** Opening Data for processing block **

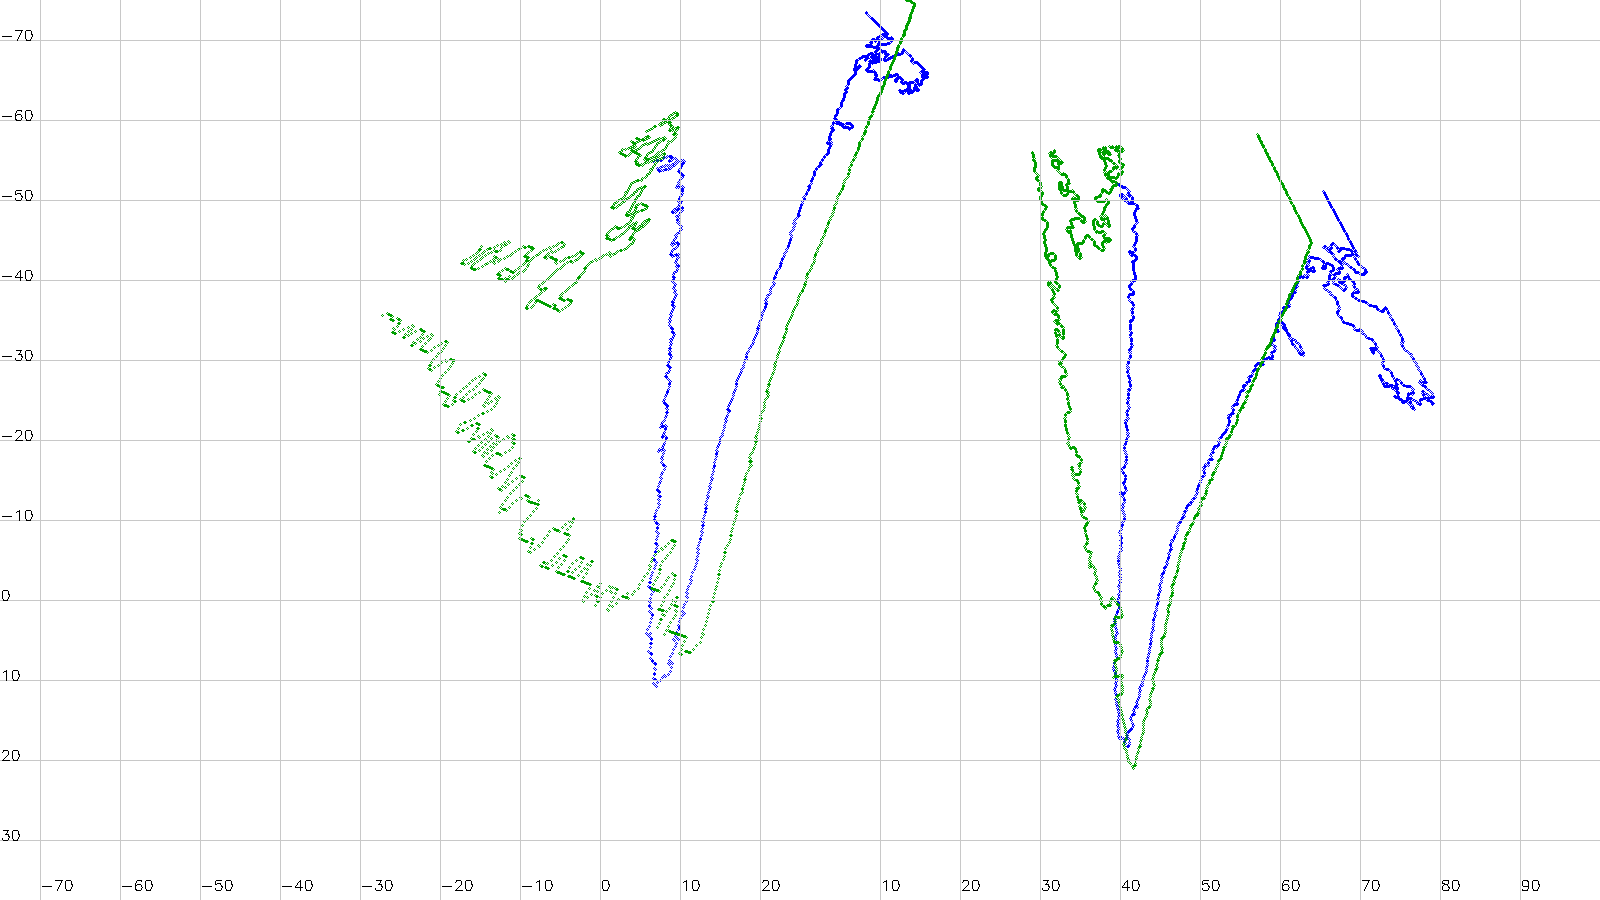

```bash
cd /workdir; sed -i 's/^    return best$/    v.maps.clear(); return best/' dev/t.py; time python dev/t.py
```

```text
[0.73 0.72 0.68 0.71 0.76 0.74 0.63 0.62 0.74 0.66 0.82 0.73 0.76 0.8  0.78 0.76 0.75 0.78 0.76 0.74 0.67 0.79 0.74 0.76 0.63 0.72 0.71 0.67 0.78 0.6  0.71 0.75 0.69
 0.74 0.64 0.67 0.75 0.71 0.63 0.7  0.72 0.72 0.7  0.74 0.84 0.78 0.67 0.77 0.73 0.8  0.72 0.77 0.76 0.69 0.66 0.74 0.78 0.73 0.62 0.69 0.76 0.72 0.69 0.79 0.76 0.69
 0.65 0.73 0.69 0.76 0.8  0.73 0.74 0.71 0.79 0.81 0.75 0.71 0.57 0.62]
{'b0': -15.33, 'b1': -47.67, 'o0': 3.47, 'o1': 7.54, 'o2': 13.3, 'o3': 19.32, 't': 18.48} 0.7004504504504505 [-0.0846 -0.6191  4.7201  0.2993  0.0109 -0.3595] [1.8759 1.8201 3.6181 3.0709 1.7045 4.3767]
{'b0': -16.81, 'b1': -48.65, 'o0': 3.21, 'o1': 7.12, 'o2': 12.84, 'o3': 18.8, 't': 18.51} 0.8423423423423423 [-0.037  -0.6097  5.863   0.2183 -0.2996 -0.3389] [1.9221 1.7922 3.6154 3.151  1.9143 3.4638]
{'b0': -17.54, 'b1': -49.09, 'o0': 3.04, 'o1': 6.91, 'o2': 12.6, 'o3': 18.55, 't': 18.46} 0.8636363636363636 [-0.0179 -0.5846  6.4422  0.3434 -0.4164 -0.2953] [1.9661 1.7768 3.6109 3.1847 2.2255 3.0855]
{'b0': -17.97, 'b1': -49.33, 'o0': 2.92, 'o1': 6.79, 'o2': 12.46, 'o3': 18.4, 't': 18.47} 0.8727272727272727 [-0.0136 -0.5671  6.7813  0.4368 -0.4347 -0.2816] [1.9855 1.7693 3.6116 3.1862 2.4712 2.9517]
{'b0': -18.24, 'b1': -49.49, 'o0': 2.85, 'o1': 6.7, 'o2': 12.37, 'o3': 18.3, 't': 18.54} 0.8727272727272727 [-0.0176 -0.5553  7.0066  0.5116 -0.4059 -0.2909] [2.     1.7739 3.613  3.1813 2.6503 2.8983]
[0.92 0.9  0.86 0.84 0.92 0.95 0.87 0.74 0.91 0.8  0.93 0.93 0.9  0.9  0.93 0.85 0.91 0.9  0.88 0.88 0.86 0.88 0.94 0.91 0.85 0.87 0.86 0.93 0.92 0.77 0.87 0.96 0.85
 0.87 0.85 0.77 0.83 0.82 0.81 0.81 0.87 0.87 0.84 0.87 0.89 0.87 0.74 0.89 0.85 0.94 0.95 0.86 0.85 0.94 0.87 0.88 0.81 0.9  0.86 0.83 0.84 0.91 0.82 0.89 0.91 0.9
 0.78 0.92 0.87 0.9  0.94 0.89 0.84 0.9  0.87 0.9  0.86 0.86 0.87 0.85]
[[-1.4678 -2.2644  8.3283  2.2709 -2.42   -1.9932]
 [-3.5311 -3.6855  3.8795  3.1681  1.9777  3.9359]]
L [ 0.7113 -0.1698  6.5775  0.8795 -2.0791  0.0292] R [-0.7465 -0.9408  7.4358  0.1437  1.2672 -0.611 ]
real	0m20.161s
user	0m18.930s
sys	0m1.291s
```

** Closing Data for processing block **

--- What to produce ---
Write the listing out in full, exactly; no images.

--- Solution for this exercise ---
```bash
cd /workdir; sed -i 's/^    return best$/    v.maps.clear(); return best/' dev/t.py; time python dev/t.py
```

```text
[0.73 0.72 0.68 0.71 0.76 0.74 0.63 0.62 0.74 0.66 0.82 0.73 0.76 0.8  0.78 0.76 0.75 0.78 0.76 0.74 0.67 0.79 0.74 0.76 0.63 0.72 0.71 0.67 0.78 0.6  0.71 0.75 0.69
 0.74 0.64 0.67 0.75 0.71 0.63 0.7  0.72 0.72 0.7  0.74 0.84 0.78 0.67 0.77 0.73 0.8  0.72 0.77 0.76 0.69 0.66 0.74 0.78 0.73 0.62 0.69 0.76 0.72 0.69 0.79 0.76 0.69
 0.65 0.73 0.69 0.76 0.8  0.73 0.74 0.71 0.79 0.81 0.75 0.71 0.57 0.62]
{'b0': -15.33, 'b1': -47.67, 'o0': 3.47, 'o1': 7.54, 'o2': 13.3, 'o3': 19.32, 't': 18.48} 0.7004504504504505 [-0.0846 -0.6191  4.7201  0.2993  0.0109 -0.3595] [1.8759 1.8201 3.6181 3.0709 1.7045 4.3767]
{'b0': -16.81, 'b1': -48.65, 'o0': 3.21, 'o1': 7.12, 'o2': 12.84, 'o3': 18.8, 't': 18.51} 0.8423423423423423 [-0.037  -0.6097  5.863   0.2183 -0.2996 -0.3389] [1.9221 1.7922 3.6154 3.151  1.9143 3.4638]
{'b0': -17.54, 'b1': -49.09, 'o0': 3.04, 'o1': 6.91, 'o2': 12.6, 'o3': 18.55, 't': 18.46} 0.8636363636363636 [-0.0179 -0.5846  6.4422  0.3434 -0.4164 -0.2953] [1.9661 1.7768 3.6109 3.1847 2.2255 3.0855]
{'b0': -17.97, 'b1': -49.33, 'o0': 2.92, 'o1': 6.79, 'o2': 12.46, 'o3': 18.4, 't': 18.47} 0.8727272727272727 [-0.0136 -0.5671  6.7813  0.4368 -0.4347 -0.2816] [1.9855 1.7693 3.6116 3.1862 2.4712 2.9517]
{'b0': -18.24, 'b1': -49.49, 'o0': 2.85, 'o1': 6.7, 'o2': 12.37, 'o3': 18.3, 't': 18.54} 0.8727272727272727 [-0.0176 -0.5553  7.0066  0.5116 -0.4059 -0.2909] [2.     1.7739 3.613  3.1813 2.6503 2.8983]
[0.92 0.9  0.86 0.84 0.92 0.95 0.87 0.74 0.91 0.8  0.93 0.93 0.9  0.9  0.93 0.85 0.91 0.9  0.88 0.88 0.86 0.88 0.94 0.91 0.85 0.87 0.86 0.93 0.92 0.77 0.87 0.96 0.85
 0.87 0.85 0.77 0.83 0.82 0.81 0.81 0.87 0.87 0.84 0.87 0.89 0.87 0.74 0.89 0.85 0.94 0.95 0.86 0.85 0.94 0.87 0.88 0.81 0.9  0.86 0.83 0.84 0.91 0.82 0.89 0.91 0.9
 0.78 0.92 0.87 0.9  0.94 0.89 0.84 0.9  0.87 0.9  0.86 0.86 0.87 0.85]
[[-1.4678 -2.2644  8.3283  2.2709 -2.42   -1.9932]
 [-3.5311 -3.6855  3.8795  3.1681  1.9777  3.9359]]
L [ 0.7113 -0.1698  6.5775  0.8795 -2.0791  0.0292] R [-0.7465 -0.9408  7.4358  0.1437  1.2672 -0.611 ]
real	0m20.161s
user	0m18.930s
sys	0m1.291s
```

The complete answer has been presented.